Rsync on the Client Side
Essentially, we already have a solution — rsync. The problem is that rsync does the hard work on the server, and requires server support. This is not essential to its algorithm. The algorithm merely requires that one side calculates the checksums of each distinct block of data, and sends it to the other end; the other end then does a rolling checksum through its file, identifying blocks in common, and then working out which blocks are not in common and must be transmitted.
So, we make it the server which calculates the checksums of each distinct block. Because it need calculate only one checksum per block of data, and this is not specific to any given client, the data can be cached. We can save this data into a metafile, and the client requests this data as the first step of the process. This metafile can simply be at another URL on the same — or even a different — server.
Match Continuation
Another source of information that can help in determining a match is the matching status of neighbouring blocks. There is no reason to believe that matching data in the target file will end neatly on block boundaries - quite the opposite, we will expect to see that after one block matches, neighbouring blocks of the source data will match corresponding neighbours in the target data, giving long areas in the source file that can be copied to the target file.
One way to use this is by rejecting matches unless a certain number of consecutive neighbouring blocks also match (see [CIS2004]). If we insist on, say, 2 matching blocks in sequence, we greatly reduce the chance of false positives - assuming the checksums of these blocks remain independent, then we can halve the number of bytes of strong checksum transmitted per block.
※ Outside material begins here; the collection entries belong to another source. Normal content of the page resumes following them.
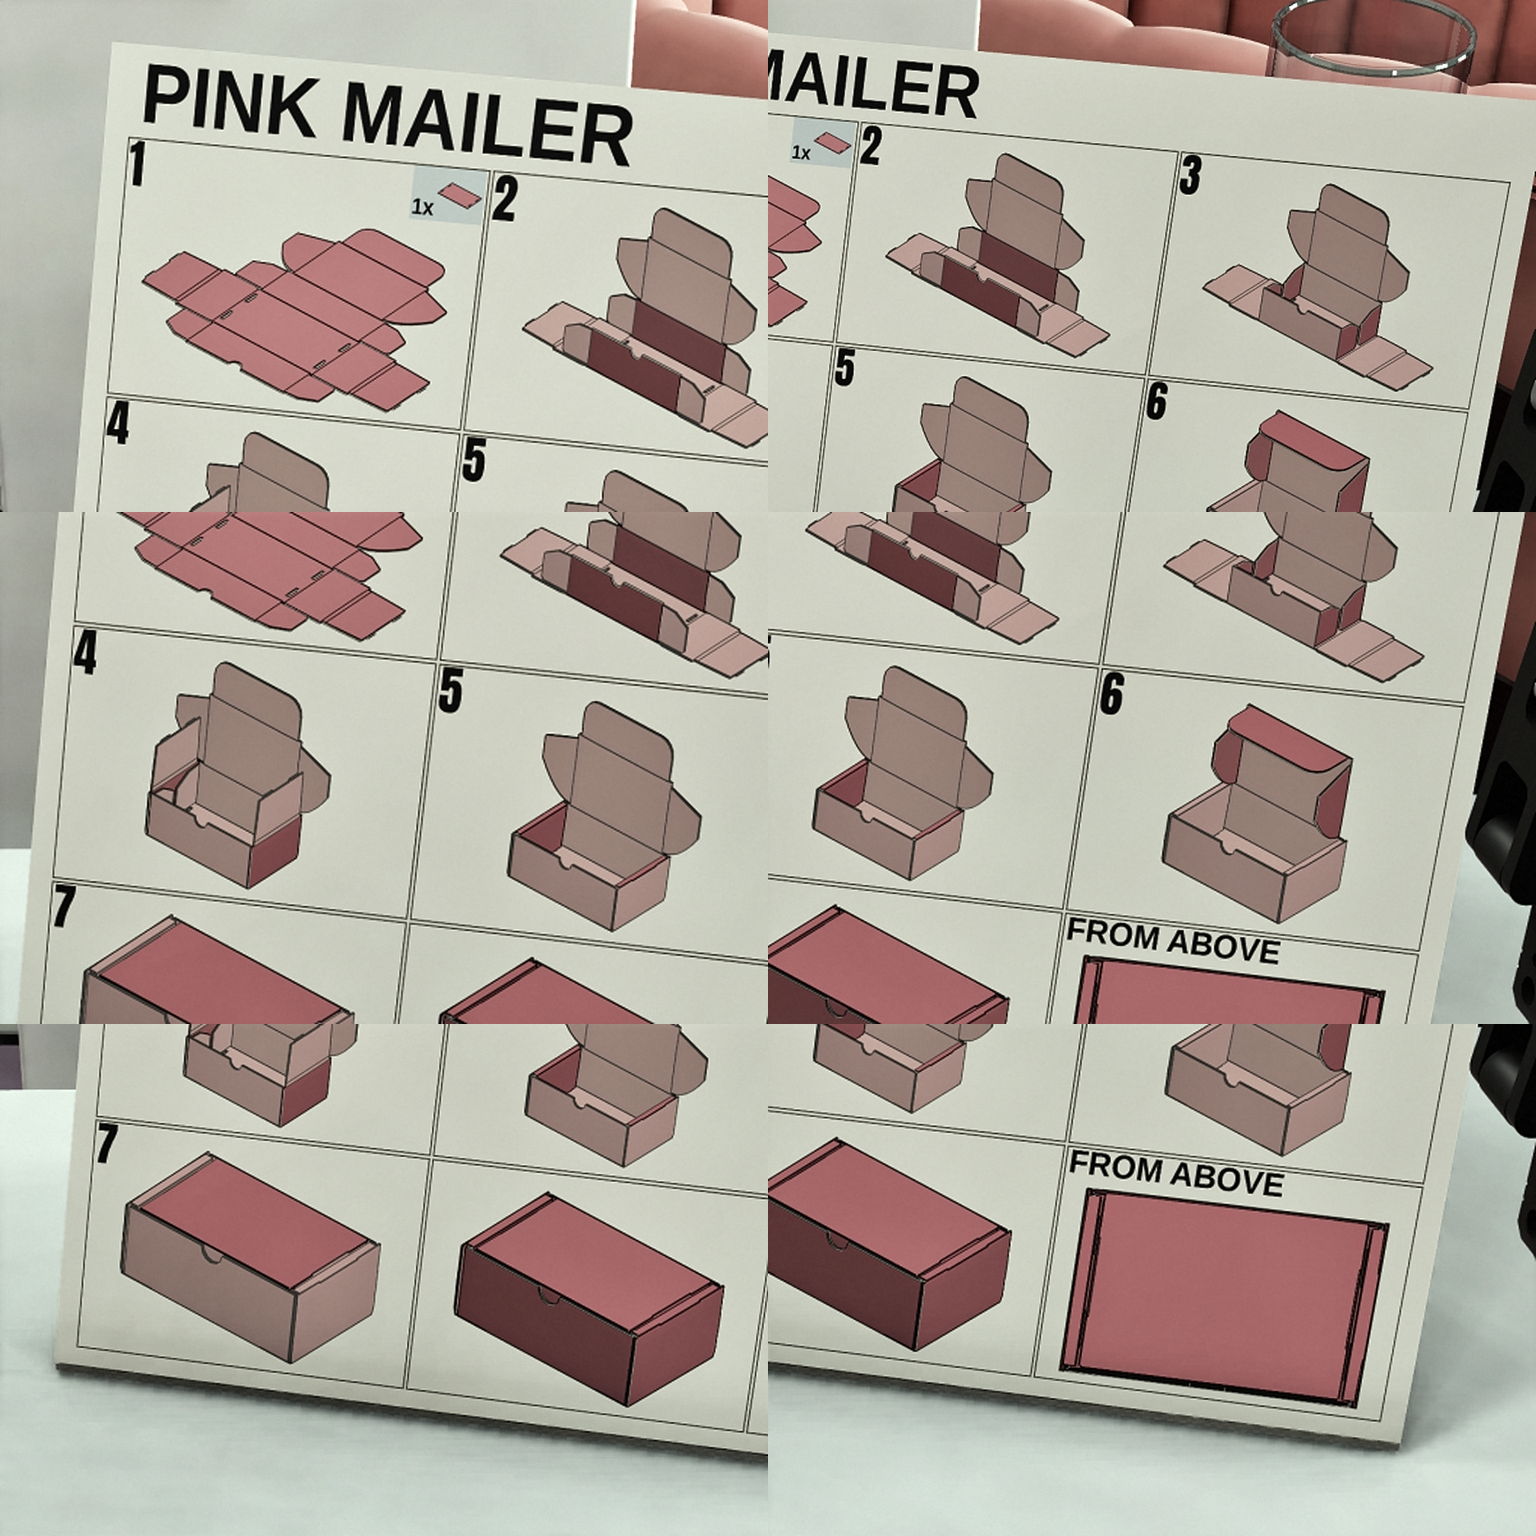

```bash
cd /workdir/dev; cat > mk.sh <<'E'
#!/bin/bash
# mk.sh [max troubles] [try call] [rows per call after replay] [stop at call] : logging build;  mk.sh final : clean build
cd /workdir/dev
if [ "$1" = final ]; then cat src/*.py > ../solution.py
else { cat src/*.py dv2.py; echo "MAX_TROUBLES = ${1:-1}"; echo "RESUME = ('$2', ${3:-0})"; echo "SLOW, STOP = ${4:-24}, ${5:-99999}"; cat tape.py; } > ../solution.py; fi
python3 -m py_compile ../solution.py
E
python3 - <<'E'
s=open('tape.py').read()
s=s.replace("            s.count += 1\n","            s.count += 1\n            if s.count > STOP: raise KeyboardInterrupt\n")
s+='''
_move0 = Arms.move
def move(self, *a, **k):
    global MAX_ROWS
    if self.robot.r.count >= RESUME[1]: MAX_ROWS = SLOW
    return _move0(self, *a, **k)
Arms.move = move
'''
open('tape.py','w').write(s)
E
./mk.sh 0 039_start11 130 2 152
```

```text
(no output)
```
The only matches we lose by this restriction are single-block matches - but these are rare anyway, and are the least serious matches to miss (because we will normally have unmatched data either side that needs to be fetched, so the loss of transmitting the data for the extra block is partially offset by the reduced overhead of downloading a single range instead of the two ranges either side). (Alternatively, one can think of this as splitting a larger matching block into two parts and allowing half-block aligned matches, as discussed in [CIS2004].)